A New Yorker article about Adam Lanza and the Sandy Hook Elementary School shooting has provided more insight into Lanza’s mental health treatment in the years before the massacre.
Adam Lanza told the New Yorker that Adam struggled with a sensory disorder from a young age. As Adam got older, he “was not open to therapy” and “did not want to talk about problems and didn’t even admit he had Asperger’s,” Peter Lanza said.
Peter also suggests that Asperger’s might not have been the extent of Adam’s mental health issues. He told the New Yorker that he thinks the diagnosis “could mask schizophrenia.”

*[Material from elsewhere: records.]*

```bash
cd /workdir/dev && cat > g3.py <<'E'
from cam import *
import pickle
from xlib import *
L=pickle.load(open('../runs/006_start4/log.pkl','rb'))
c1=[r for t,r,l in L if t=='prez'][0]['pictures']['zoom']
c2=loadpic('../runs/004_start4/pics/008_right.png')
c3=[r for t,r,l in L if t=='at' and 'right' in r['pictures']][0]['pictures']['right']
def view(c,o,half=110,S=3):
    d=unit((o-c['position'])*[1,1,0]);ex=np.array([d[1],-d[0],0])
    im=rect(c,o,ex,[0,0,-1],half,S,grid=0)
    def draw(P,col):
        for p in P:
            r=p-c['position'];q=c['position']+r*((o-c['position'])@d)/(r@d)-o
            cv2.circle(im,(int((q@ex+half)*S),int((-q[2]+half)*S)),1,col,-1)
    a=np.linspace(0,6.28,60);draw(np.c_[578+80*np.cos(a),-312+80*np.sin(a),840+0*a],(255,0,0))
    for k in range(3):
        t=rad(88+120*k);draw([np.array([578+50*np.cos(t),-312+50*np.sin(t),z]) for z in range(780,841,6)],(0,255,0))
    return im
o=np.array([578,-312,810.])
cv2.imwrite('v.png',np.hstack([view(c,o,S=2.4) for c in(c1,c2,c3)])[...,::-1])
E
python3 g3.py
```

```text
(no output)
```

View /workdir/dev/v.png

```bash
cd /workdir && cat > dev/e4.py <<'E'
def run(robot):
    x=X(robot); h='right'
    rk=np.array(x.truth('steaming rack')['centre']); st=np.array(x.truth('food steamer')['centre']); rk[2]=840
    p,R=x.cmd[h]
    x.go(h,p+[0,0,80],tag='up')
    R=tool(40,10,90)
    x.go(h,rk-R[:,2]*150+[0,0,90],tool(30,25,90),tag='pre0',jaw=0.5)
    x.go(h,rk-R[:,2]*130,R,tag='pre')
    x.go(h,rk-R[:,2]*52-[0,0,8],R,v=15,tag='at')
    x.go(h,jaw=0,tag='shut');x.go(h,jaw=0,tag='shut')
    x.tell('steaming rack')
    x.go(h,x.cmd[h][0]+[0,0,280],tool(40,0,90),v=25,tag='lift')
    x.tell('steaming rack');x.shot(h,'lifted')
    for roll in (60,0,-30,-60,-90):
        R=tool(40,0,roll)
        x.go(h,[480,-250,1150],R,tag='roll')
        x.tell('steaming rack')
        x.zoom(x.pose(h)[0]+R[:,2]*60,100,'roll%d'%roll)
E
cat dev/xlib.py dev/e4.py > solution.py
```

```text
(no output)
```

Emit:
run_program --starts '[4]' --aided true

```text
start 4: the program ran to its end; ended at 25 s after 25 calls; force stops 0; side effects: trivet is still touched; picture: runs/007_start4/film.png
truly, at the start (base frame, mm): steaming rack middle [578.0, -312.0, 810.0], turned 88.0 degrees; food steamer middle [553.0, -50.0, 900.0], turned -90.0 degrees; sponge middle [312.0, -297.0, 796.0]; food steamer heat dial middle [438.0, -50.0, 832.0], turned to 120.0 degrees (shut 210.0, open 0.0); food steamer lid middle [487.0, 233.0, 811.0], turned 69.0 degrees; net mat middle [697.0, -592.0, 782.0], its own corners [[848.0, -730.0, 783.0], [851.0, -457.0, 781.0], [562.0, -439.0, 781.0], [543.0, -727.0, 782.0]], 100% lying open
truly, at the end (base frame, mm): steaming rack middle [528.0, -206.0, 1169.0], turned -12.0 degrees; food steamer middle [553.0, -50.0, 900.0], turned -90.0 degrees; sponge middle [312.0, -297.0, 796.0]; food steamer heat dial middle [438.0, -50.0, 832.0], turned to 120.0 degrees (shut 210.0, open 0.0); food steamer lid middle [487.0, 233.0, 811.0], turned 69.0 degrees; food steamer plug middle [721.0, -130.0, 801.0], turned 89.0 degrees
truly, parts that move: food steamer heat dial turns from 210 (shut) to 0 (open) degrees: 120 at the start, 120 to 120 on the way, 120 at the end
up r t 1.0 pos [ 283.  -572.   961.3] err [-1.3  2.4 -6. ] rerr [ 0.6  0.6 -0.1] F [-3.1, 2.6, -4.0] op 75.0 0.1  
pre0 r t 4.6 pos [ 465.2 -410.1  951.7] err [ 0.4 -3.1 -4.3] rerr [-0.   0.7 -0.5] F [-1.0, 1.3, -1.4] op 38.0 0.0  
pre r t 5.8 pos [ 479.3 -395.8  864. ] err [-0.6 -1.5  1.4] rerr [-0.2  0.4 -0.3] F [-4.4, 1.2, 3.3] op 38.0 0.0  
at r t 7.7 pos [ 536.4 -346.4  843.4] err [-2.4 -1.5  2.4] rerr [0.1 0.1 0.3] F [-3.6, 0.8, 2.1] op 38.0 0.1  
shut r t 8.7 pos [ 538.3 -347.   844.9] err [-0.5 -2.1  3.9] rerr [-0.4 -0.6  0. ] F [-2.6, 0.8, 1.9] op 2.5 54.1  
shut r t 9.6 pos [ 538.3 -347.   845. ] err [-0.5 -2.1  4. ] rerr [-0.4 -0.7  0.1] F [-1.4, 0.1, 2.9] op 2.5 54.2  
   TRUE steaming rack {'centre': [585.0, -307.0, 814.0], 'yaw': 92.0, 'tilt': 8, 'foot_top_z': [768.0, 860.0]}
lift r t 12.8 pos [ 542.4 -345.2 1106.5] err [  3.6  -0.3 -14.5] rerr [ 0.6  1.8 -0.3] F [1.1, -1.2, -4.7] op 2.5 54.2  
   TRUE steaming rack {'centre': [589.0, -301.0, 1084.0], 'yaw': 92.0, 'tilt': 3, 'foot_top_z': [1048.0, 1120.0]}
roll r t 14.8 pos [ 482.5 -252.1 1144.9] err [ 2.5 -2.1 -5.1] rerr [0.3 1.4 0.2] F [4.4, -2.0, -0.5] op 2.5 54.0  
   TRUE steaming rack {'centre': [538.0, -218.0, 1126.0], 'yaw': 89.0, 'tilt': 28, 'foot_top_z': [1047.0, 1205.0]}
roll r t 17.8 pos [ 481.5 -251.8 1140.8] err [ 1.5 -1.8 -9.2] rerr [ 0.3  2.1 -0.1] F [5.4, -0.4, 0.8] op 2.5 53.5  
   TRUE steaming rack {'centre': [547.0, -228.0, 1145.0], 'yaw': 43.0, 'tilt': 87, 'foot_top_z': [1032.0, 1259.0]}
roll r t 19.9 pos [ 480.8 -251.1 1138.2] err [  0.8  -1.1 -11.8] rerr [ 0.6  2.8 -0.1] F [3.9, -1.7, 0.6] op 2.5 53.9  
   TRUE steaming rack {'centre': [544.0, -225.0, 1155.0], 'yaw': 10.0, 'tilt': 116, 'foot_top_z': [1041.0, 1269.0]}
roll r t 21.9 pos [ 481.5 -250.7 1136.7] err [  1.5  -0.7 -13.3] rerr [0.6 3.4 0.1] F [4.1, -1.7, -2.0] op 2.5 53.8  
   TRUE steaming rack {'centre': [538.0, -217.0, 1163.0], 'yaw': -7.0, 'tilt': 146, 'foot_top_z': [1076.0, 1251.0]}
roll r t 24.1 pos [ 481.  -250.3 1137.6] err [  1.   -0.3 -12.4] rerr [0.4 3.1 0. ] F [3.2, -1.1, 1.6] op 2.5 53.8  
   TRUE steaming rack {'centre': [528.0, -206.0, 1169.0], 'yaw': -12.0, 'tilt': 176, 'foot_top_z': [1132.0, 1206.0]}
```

Many questioned why no one saw apparent “warning signs” in Adam before he killed 20 school children and six adults at Sandy Hook before killing himself. However, the doctors who saw him didn’t think he had a propensity for violence. Adam’s mother Nancy, whom he also killed the day of the shooting, repeatedly sought professional help for Adam, but nothing seemed to work.
A state attorney’s report released in December didn’t establish a conclusive motive for the shooting and noted mental health professionals didn’t see anything that would have predicted the rampage.
A forensic psychiatrist at Columbia spoke to the New Yorker and explained why dangerous children can be difficult detect and why Adam might not have responded much to treatment:
Even if we knew who they were or were likely to be [dangerous], whether they’d actually accept treatment is an open question. Among the hardest people to engage in treatment are young males who may be angry, suspicious, and socially isolated. Coming to a therapist’s office for an hour a week just to pour their heart out doesn’t seem like a particularly attractive opportunity, in general.
Matthew Lysiak’s book “Newtown: An American Tragedy” also delves into Adam’s family’s struggle to get him proper treatment for the mental health problems that plagued him.
Nancy shared Peter’s thought that Adam’s issues went beyond autism or Asperger’s, and she desperately sought help from school counselors, specialists, the family physician, and other doctors. Nancy once told a doctor that something was “very wrong” with Adam, but others didn’t seem to take her concerns seriously, according to the book. The doctor she spoke to on that occasion determined that Adam was not a danger to himself or others.
She once told a relative: “My son is sick, but no one seems to want to do anything about it.”
Nancy seemingly tried everything. She switched doctors, medications, and schools, and nothing improved Adam’s condition enough.
Adam wasn’t open to therapy, and he didn’t respond well to medication. He was once put on Lexapro, which is used to treat depression and anxiety, but it made him nearly vegetative.
The New Yorker highlights Nancy’s report about Adam’s behaviour after going on the medication. She said:
“On the third morning he complained of dizziness. By that afternoon he was disoriented, his speech was disjointed, he couldn’t even figure out how to open his cereal box. He was sweating profusely … it was actually dripping off his hands. He said he couldn’t think. … He was practically vegetative.”
After that, Adam stopped taking the medication. A Yale nurse specialist in psychiatry who was seeing Adam wrote that Adam “likes to believe that he’s completely logical” and that he was living in a box that would “only get smaller over time if he [didn’t] get some treatment.”